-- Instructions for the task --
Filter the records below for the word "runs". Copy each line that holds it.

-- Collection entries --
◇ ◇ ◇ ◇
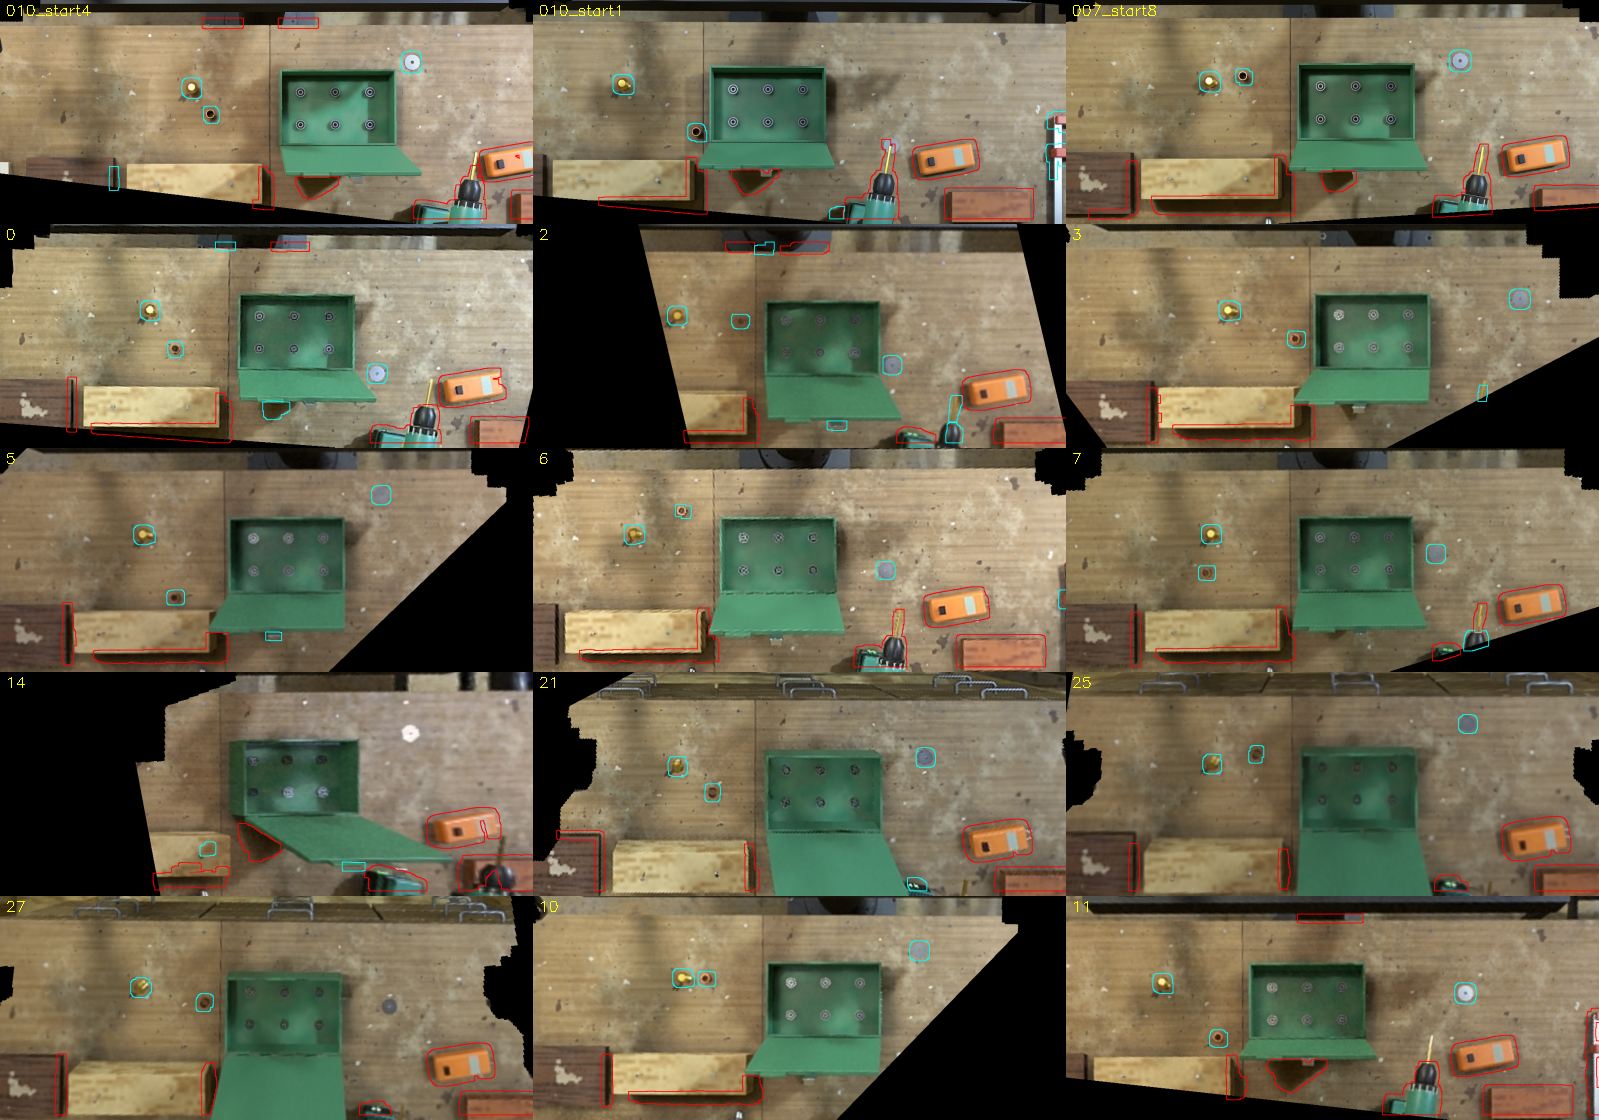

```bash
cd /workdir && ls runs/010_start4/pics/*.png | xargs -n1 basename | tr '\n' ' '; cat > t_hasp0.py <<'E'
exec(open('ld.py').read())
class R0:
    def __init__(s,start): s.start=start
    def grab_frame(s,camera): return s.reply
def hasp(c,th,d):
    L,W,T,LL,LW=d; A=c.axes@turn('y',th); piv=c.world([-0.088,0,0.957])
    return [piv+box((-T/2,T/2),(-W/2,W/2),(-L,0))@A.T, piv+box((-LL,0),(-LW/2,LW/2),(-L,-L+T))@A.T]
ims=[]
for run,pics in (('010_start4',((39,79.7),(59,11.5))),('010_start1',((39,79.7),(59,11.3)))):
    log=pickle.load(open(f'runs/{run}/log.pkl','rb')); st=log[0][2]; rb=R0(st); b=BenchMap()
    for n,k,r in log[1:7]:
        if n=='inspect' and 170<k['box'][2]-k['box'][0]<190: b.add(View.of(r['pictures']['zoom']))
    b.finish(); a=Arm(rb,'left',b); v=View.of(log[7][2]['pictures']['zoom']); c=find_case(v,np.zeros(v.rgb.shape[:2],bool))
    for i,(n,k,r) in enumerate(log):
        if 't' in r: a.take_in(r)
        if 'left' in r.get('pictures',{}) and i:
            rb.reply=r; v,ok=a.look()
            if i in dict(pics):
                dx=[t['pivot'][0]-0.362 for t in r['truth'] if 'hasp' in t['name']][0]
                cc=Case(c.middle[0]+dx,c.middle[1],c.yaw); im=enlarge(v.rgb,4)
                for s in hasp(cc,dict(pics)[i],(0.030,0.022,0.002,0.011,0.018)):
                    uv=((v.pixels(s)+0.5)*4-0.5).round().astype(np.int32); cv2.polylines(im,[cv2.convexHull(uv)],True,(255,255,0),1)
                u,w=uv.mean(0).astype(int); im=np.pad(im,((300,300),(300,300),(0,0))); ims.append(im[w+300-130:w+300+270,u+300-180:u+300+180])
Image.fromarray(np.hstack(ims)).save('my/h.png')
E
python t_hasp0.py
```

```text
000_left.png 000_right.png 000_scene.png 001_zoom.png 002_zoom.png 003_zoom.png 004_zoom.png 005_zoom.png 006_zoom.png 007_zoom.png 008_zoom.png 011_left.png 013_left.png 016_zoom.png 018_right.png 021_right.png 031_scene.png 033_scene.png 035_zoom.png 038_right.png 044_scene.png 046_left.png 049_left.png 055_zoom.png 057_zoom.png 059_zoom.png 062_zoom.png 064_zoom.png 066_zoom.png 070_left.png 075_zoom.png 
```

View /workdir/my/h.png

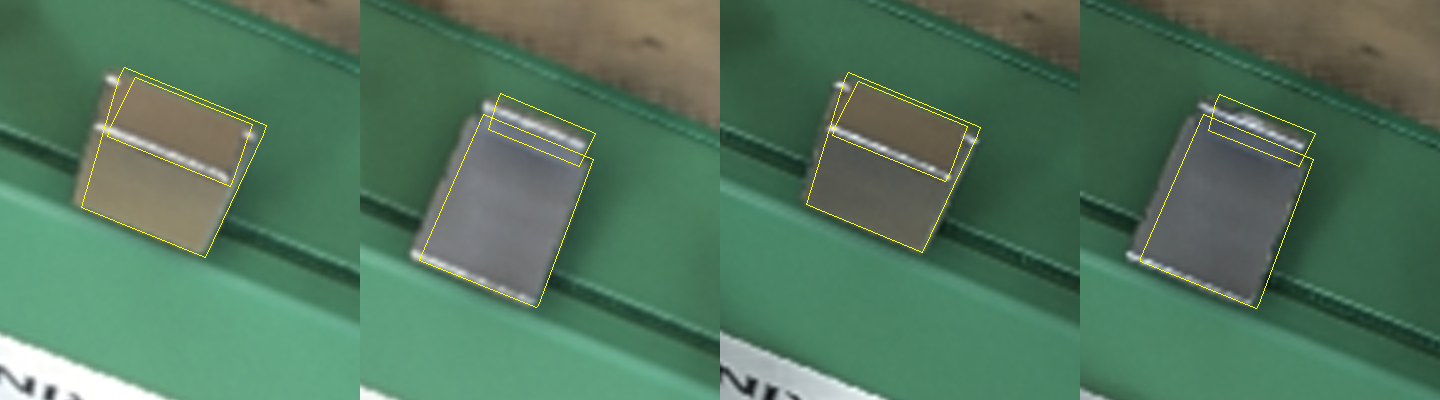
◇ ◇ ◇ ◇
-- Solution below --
cd /workdir && ls runs/010_start4/pics/*.png | xargs -n1 basename | tr '\n' ' '; cat > t_hasp0.py <<'E'
    log=pickle.load(open(f'runs/{run}/log.pkl','rb')); st=log[0][2]; rb=R0(st); b=BenchMap()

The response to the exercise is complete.